Iran Turns Down Offers of Earthquake Aid, Including From Its Arch-Foe Israel

By Patrick Goodenough | November 16, 2017 | 4:21am EST
A photo by Iran's Fars news agency shows damage to buildings from Sunday's earthquake in the country's Kermanshah province. (Photo: Fars)

( – Survivors of an earthquake near Iran’s border with Iraq – the deadliest in the world so far this year – have been calling for more help than they’re getting, but their government says it doesn’t need help from abroad.

A day after Sunday’s 7.3 magnitude earthquake killed more than 500 people in Iran and injured more than 8,000 in Iran and Iraq, Iranian Foreign Minister Javad Zarif tweeted, “We are grateful for global expressions of sympathy and offers of assistance. For now, we can manage with our own resources.”

But days later, victims are still asking for help, sleeping in the rubble of tens of thousands of destroyed homes and, according to an AP report, “saying authorities haven’t delivered enough tents ahead of the fast-approaching winter.”

On Tuesday, Iranian officials called off searches in the rubble of destroyed homes, saying there was little chance of finding anyone left alive.

About half of the fatalities are reported to have occurred in the minority Kurdish town of Sarpol-e-Zahab in Kermanshah province, about ten miles from the Iraq border.

In a tweet directed at Zarif, U.K.-based Kurdish affairs scholar Dana Nawzar Jaf, said Thursday, “you told the world not to send aid because you had enough – for now – and yet it is the poor Kurdish villagers who do all the help. Where is your government in all of this and why do you refuse to accept international aid?”
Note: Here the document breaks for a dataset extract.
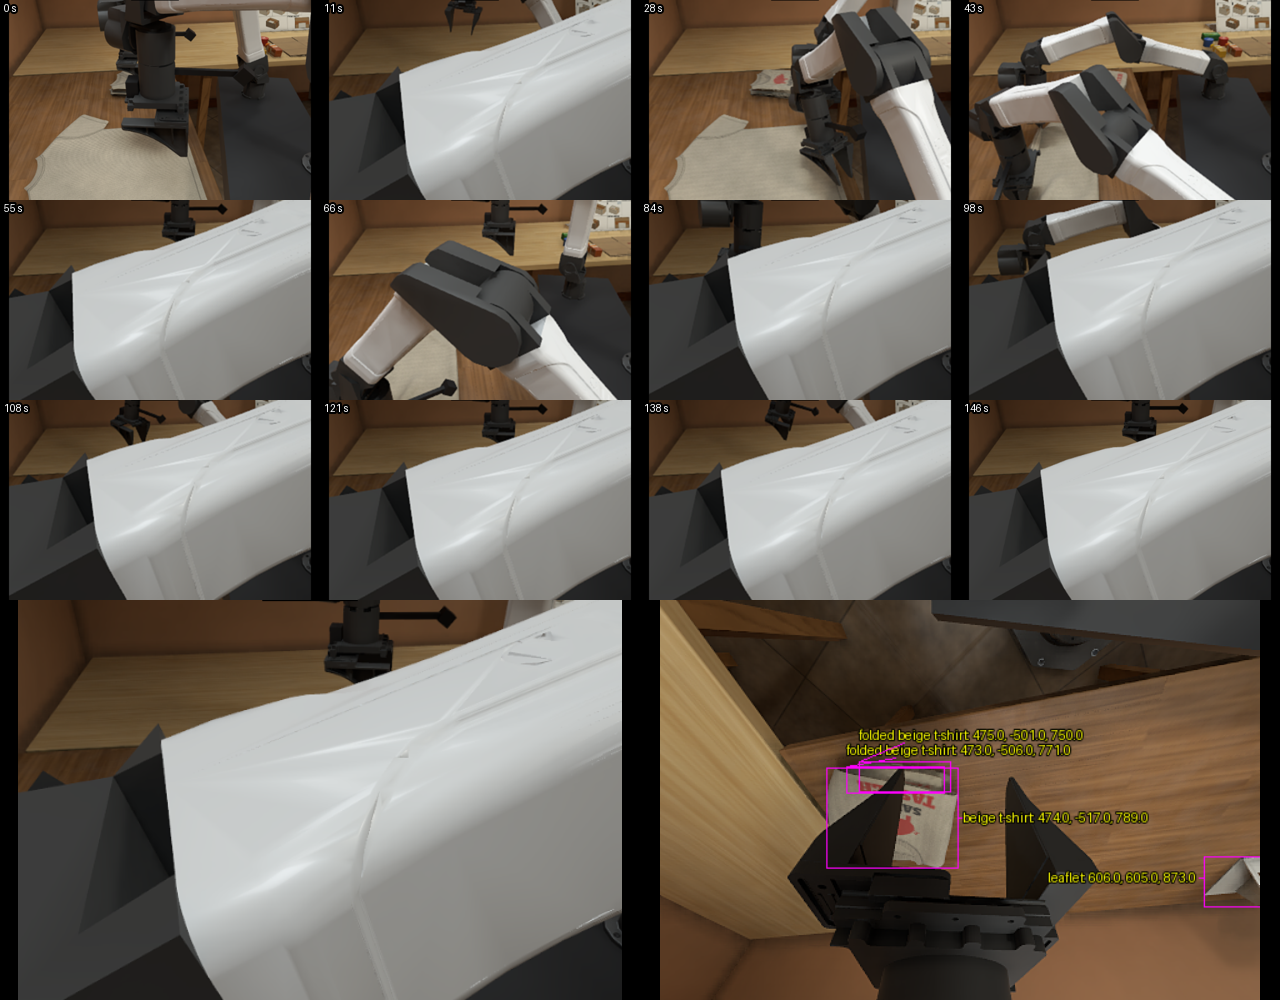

In a separate tweet, he said, “Amid Iranian government’s reluctance to help, many Iranian Kurdish citizens have mobilized to provide food and shelter to the earthquake victims.”

One unlikely offer of aid came Wednesday from Israel, a country that has world-leading disaster rescue and emergency field hospital capabilities, but is loathed by the regime in Tehran.

Israeli media outlets cited an official in Prime Minister Binyamin Netanyahu’s office as saying the offer of medical assistance, made through the Red Cross, had been turned down.

In a statement, Netanyahu said he had been moved to offer help by images of “mothers and fathers searching for their children, children buried under the rubble from this horrible earthquake.”

He said Israel has never had a quarrel with the Iranian people.

“Our only quarrel is with the cruel Iranian regime, a regime that holds its people hostage, and regime which threatens our people with annihilation,” he said.

Netanyahu recalled past Israeli assistance to earthquake victims in countries like Haiti, Mexico and the Philippines.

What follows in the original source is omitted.